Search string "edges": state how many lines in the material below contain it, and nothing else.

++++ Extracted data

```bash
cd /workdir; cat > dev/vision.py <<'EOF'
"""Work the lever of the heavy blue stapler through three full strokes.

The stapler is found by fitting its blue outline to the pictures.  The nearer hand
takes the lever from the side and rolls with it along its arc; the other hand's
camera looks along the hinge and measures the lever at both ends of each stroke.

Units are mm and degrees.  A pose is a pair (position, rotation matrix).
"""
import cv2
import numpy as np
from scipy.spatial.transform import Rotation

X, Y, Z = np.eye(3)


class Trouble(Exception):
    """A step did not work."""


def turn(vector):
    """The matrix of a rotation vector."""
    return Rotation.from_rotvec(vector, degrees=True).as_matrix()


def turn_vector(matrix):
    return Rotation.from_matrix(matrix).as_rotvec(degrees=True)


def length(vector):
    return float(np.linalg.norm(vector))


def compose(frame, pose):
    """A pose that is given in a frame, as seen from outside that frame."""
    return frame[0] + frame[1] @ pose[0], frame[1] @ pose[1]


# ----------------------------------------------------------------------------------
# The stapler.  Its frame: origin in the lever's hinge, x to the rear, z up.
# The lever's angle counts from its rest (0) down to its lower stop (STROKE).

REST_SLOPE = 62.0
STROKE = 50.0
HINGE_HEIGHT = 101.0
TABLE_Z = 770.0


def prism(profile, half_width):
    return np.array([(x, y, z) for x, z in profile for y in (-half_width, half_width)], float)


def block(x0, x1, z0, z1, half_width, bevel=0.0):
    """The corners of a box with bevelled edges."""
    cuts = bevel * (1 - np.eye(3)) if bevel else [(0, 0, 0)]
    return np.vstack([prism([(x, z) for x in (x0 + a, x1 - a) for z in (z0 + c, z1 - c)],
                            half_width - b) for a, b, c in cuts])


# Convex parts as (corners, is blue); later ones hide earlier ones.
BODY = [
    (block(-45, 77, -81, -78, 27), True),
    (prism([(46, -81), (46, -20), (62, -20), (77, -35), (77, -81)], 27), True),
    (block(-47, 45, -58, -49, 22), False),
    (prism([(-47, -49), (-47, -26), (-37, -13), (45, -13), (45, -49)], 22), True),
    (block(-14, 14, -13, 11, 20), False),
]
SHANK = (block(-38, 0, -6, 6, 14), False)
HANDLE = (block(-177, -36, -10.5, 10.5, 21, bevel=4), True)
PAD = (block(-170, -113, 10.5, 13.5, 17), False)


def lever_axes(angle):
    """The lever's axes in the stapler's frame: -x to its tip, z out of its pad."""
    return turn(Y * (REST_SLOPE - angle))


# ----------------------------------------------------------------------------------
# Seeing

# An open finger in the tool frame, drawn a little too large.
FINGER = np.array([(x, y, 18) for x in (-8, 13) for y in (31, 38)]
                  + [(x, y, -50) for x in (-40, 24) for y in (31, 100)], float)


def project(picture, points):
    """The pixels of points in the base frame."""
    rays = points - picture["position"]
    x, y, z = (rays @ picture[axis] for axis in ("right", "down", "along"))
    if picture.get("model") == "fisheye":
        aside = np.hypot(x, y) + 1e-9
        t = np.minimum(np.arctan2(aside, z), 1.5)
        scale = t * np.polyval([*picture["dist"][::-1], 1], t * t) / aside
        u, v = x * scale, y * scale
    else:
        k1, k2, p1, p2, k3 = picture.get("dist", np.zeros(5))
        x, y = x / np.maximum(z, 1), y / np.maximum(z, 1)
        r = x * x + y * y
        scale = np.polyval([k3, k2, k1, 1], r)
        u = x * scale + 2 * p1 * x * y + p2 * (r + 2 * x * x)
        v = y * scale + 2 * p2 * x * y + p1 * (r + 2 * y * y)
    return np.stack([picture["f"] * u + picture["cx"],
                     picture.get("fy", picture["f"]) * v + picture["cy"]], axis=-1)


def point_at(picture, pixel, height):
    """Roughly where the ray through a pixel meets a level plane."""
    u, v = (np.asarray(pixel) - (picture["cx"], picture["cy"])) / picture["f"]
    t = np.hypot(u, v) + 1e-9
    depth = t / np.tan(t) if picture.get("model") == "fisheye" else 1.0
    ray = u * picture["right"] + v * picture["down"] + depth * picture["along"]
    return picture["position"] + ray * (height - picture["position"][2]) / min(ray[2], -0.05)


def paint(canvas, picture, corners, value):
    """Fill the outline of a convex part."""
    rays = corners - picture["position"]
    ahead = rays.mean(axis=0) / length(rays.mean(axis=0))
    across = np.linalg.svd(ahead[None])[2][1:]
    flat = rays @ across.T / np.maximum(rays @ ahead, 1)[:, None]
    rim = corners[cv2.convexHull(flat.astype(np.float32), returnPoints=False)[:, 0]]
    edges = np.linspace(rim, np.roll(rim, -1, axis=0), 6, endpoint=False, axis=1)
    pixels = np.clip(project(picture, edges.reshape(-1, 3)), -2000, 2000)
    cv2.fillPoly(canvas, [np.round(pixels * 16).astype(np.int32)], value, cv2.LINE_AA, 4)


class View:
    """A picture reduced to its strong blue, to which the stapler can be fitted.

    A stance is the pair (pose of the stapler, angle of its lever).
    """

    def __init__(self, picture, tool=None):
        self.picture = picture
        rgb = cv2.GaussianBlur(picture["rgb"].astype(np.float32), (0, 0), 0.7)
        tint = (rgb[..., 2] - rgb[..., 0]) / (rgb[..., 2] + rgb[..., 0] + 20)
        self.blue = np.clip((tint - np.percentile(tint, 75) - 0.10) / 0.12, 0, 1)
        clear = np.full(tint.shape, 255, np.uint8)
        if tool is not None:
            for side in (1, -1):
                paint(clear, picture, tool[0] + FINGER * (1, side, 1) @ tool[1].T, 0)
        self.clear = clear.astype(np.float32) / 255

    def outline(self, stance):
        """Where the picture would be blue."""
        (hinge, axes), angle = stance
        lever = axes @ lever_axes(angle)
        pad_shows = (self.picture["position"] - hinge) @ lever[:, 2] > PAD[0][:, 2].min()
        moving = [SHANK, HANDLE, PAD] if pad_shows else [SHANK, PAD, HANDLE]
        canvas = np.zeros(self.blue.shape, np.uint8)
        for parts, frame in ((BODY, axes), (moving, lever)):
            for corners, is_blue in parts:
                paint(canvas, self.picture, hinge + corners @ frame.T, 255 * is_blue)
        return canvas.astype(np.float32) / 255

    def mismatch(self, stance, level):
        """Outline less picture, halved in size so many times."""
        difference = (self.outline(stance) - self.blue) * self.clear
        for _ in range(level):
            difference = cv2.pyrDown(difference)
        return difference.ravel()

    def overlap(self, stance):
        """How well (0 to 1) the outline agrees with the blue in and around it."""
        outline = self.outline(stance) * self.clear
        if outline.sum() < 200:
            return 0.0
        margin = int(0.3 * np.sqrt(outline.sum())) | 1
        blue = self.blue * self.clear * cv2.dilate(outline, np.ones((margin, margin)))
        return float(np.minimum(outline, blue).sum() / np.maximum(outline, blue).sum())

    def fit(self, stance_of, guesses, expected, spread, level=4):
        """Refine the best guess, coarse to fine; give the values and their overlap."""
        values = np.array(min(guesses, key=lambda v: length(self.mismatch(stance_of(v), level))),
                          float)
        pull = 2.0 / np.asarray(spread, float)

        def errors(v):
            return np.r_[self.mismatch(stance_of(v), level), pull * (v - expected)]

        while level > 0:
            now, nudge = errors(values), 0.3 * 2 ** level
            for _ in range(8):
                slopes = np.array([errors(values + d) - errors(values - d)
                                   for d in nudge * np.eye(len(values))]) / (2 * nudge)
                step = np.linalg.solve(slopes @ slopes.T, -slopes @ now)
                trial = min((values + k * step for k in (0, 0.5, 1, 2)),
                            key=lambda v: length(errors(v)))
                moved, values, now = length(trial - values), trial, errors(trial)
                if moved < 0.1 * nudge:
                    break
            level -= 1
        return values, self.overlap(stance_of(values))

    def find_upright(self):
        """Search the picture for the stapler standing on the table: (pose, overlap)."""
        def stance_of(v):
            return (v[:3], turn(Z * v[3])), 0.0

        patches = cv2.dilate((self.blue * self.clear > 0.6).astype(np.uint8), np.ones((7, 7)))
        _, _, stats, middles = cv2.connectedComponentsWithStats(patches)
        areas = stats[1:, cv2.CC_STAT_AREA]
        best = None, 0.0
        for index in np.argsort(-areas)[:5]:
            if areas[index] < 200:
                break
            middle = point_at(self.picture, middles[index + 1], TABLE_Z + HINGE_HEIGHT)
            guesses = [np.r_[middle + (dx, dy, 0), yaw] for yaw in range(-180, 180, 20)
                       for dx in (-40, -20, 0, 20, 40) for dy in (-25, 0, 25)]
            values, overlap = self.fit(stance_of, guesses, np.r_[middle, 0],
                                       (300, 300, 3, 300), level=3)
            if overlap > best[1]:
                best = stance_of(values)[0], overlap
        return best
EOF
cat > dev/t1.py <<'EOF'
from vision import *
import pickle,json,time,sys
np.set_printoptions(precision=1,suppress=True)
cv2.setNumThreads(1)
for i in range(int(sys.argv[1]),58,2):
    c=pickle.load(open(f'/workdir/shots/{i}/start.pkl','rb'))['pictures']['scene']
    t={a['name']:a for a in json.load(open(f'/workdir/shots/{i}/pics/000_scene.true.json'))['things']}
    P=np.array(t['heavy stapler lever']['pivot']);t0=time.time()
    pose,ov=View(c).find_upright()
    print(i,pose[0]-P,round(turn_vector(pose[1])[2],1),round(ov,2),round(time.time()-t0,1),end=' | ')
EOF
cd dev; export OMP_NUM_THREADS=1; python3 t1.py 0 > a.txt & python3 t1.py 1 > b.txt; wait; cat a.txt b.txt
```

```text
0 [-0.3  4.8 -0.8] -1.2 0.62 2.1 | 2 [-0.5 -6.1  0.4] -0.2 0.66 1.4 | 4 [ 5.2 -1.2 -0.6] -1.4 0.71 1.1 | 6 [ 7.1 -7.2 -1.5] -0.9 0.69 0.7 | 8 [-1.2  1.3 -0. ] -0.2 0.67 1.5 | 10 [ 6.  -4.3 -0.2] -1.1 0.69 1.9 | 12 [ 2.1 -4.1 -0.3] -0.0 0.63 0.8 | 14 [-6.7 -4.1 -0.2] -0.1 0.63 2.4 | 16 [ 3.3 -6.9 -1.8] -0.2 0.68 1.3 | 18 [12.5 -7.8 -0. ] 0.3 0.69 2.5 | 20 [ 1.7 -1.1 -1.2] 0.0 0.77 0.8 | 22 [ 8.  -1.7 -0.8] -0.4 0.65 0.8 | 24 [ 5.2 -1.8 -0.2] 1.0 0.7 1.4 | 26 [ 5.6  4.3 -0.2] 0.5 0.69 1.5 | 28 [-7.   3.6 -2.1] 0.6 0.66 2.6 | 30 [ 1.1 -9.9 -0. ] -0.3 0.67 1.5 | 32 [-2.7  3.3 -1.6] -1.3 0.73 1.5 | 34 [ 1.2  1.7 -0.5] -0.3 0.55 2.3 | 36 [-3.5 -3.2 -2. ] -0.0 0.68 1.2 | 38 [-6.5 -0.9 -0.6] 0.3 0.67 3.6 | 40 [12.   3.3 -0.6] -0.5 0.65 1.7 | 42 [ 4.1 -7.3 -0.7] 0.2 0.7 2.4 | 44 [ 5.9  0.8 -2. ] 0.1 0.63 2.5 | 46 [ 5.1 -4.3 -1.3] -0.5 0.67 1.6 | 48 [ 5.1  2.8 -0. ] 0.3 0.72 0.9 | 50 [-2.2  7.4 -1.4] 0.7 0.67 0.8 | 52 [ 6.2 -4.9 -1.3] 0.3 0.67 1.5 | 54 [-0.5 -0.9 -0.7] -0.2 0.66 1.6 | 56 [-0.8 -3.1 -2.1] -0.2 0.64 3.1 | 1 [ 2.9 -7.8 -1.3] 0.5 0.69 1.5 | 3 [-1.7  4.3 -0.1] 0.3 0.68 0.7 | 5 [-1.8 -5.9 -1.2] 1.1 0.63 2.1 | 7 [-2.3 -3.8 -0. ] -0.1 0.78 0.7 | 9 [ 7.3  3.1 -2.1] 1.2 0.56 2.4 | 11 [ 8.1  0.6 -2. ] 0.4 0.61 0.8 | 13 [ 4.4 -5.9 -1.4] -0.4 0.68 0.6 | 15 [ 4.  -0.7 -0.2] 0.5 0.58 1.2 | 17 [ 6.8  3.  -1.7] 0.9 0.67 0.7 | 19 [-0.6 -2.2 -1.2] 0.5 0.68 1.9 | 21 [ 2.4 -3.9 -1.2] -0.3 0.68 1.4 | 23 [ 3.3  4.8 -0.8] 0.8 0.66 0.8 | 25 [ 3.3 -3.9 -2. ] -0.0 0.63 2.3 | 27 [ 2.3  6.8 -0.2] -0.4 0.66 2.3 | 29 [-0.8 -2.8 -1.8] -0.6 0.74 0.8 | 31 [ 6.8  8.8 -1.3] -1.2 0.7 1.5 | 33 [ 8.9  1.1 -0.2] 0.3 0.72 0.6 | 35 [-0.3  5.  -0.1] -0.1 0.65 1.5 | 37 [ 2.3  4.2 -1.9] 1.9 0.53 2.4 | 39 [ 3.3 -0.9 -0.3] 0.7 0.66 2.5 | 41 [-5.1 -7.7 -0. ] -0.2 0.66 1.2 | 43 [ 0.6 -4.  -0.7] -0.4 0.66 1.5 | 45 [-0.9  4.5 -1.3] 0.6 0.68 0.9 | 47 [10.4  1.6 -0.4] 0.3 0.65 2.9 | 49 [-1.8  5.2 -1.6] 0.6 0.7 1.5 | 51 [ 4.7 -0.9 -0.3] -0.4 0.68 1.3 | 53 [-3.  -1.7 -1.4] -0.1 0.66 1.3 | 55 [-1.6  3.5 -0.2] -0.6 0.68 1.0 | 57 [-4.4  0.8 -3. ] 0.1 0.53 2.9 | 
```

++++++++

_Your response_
3